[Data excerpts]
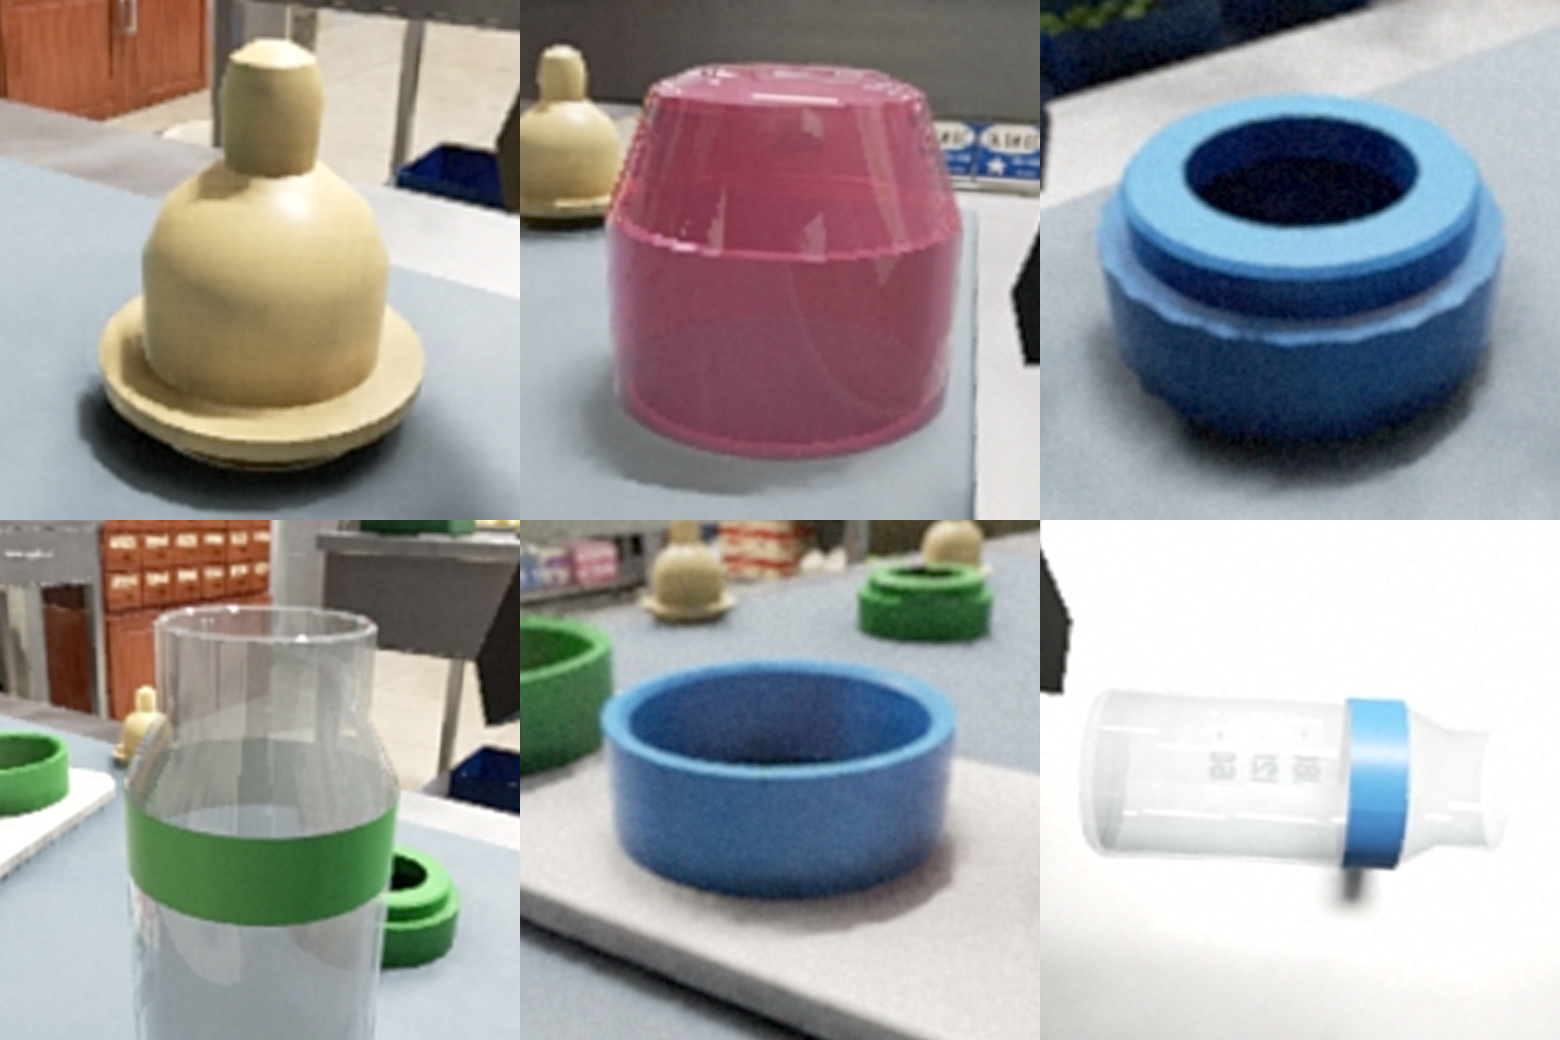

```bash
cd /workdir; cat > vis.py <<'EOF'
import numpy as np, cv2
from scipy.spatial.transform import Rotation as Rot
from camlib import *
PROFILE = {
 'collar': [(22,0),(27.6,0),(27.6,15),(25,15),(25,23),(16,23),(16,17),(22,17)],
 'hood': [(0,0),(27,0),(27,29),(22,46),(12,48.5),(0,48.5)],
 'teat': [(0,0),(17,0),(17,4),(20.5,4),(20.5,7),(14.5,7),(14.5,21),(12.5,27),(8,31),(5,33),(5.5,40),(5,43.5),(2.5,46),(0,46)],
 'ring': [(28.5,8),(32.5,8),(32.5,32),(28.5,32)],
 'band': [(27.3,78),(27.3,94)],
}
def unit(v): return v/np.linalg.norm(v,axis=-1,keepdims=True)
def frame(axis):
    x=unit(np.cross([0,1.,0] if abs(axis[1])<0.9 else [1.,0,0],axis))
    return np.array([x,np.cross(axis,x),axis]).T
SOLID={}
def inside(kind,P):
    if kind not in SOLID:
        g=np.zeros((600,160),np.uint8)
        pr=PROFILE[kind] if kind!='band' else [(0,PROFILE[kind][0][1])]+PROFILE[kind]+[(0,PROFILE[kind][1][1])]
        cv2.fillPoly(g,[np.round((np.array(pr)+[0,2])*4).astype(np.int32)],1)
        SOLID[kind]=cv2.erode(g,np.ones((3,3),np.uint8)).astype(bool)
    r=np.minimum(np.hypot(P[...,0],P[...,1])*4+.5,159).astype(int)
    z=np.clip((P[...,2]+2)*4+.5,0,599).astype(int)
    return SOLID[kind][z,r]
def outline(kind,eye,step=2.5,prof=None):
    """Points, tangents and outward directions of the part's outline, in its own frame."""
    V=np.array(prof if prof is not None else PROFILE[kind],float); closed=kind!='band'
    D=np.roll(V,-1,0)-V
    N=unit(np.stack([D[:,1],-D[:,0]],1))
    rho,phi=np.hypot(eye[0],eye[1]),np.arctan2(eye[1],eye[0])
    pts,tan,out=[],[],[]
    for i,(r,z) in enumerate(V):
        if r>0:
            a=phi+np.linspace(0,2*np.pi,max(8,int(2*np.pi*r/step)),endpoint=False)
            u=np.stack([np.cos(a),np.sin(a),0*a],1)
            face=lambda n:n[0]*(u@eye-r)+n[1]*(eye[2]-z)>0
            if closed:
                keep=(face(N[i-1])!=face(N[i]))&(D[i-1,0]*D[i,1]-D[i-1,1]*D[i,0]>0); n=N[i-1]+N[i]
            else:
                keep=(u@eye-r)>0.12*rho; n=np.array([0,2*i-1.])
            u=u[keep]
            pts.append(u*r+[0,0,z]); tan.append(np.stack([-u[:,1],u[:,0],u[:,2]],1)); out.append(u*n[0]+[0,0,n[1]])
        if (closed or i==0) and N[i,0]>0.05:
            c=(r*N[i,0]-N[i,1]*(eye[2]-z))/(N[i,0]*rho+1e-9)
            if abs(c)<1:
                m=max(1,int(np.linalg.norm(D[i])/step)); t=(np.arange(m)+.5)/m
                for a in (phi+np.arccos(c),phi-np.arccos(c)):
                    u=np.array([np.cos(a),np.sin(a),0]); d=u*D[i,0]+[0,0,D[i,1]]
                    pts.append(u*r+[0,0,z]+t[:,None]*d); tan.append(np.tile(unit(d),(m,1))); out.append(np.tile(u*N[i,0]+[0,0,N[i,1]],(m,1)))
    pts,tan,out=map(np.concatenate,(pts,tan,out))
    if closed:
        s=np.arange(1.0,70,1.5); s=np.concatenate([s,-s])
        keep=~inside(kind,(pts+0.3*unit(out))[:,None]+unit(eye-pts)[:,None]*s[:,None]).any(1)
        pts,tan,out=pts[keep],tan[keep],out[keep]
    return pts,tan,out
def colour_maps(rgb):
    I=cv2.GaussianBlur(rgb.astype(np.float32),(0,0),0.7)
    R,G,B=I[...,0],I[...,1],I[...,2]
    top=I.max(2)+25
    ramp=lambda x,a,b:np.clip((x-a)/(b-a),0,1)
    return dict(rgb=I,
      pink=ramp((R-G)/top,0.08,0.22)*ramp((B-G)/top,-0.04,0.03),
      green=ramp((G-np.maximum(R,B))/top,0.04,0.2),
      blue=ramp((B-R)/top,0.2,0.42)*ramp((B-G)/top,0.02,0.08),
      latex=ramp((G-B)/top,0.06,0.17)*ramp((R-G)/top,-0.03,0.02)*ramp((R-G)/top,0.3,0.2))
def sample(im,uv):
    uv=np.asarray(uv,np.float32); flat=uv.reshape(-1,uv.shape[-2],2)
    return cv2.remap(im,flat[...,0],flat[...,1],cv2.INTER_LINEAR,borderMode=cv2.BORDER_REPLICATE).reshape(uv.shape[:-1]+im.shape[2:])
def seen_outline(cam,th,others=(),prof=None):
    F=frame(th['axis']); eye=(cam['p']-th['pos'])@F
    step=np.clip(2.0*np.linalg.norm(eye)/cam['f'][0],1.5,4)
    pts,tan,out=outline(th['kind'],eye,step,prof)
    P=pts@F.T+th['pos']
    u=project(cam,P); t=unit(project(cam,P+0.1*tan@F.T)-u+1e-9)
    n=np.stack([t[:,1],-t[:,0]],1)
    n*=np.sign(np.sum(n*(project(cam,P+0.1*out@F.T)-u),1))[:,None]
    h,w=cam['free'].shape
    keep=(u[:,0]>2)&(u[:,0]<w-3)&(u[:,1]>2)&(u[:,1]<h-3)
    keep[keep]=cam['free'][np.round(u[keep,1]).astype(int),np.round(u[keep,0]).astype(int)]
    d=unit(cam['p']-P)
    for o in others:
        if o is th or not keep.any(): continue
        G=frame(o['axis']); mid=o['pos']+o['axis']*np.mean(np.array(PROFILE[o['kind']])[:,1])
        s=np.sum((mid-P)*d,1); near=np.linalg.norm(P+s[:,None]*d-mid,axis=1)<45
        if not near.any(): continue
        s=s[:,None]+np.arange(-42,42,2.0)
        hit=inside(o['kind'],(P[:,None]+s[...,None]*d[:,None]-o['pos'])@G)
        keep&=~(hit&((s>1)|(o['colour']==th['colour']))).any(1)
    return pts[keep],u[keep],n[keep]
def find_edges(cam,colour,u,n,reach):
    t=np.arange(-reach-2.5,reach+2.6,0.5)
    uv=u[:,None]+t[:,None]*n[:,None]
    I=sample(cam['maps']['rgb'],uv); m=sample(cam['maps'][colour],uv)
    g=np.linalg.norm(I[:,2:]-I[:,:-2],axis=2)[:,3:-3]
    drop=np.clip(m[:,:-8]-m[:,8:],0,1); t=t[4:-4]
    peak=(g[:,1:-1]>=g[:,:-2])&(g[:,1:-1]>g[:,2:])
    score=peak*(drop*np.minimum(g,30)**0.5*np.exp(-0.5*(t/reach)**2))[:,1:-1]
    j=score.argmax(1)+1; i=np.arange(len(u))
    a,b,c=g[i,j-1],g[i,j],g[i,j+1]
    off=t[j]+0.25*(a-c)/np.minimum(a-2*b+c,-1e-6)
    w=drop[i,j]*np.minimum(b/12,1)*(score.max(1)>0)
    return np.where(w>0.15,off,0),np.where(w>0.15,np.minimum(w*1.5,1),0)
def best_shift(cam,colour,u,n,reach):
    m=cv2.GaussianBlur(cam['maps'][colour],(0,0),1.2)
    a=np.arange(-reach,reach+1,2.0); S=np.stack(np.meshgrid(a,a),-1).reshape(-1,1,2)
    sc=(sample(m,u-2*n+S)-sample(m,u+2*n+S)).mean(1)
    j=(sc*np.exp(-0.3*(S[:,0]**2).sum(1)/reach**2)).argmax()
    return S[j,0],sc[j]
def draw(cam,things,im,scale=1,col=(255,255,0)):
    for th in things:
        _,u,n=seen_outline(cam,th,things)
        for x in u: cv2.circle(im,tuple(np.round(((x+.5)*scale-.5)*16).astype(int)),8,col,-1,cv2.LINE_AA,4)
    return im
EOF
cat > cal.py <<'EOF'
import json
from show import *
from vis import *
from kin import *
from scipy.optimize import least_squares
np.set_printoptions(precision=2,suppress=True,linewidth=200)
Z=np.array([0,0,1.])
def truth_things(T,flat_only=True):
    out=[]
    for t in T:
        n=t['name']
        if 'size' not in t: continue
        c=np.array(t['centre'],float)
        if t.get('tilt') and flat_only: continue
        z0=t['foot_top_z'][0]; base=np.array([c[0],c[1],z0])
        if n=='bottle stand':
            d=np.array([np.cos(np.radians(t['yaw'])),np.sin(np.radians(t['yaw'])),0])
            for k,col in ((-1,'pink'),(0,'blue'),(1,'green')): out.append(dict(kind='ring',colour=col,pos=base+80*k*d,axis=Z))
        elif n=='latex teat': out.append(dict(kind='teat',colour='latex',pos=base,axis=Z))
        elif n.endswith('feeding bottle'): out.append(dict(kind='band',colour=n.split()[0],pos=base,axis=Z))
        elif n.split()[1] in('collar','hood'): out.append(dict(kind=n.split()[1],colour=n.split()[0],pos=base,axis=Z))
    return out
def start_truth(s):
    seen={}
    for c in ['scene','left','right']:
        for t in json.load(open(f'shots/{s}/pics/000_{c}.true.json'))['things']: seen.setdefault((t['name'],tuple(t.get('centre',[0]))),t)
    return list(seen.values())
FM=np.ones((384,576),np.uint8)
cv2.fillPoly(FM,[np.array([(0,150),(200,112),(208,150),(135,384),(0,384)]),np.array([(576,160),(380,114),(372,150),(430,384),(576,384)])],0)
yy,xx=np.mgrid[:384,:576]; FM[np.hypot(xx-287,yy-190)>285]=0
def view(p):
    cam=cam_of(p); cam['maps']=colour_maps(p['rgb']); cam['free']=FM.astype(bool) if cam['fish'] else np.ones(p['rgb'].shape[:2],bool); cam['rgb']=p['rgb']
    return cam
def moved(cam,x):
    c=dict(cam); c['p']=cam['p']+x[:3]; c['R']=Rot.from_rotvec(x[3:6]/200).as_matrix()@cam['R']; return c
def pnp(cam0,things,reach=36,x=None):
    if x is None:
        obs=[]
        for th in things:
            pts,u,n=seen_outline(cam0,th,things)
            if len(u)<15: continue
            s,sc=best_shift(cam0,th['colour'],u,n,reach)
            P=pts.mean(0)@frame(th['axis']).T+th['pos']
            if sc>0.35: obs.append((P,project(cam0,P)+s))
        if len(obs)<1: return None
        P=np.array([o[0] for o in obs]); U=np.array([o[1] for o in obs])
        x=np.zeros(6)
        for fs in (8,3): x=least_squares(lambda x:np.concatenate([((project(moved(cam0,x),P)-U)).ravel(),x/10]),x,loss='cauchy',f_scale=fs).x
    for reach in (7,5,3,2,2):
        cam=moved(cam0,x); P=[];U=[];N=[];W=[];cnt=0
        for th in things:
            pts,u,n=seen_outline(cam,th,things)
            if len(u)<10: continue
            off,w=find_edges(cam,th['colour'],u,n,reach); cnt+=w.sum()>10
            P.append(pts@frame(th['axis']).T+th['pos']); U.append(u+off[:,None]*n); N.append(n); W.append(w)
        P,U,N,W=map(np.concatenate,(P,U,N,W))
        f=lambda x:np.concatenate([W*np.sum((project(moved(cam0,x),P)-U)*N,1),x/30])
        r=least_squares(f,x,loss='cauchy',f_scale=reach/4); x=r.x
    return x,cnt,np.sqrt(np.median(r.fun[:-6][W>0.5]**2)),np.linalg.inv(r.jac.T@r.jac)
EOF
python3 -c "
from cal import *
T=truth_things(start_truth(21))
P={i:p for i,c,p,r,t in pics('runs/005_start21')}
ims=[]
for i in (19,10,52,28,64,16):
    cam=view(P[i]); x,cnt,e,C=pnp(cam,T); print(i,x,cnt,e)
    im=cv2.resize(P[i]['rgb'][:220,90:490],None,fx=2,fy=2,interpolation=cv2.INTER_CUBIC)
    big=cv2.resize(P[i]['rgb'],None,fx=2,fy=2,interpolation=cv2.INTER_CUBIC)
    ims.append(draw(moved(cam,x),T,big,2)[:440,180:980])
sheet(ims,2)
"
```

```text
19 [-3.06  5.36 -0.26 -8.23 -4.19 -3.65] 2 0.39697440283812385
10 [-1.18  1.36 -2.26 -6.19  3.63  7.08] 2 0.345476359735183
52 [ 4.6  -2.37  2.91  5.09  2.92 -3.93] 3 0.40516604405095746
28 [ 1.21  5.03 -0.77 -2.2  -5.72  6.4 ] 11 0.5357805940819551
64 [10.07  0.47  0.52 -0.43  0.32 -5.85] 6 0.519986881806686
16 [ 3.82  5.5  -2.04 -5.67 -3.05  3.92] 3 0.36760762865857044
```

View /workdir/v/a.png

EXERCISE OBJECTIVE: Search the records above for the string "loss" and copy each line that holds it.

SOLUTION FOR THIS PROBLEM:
        for fs in (8,3): x=least_squares(lambda x:np.concatenate([((project(moved(cam0,x),P)-U)).ravel(),x/10]),x,loss='cauchy',f_scale=fs).x
        r=least_squares(f,x,loss='cauchy',f_scale=reach/4); x=r.x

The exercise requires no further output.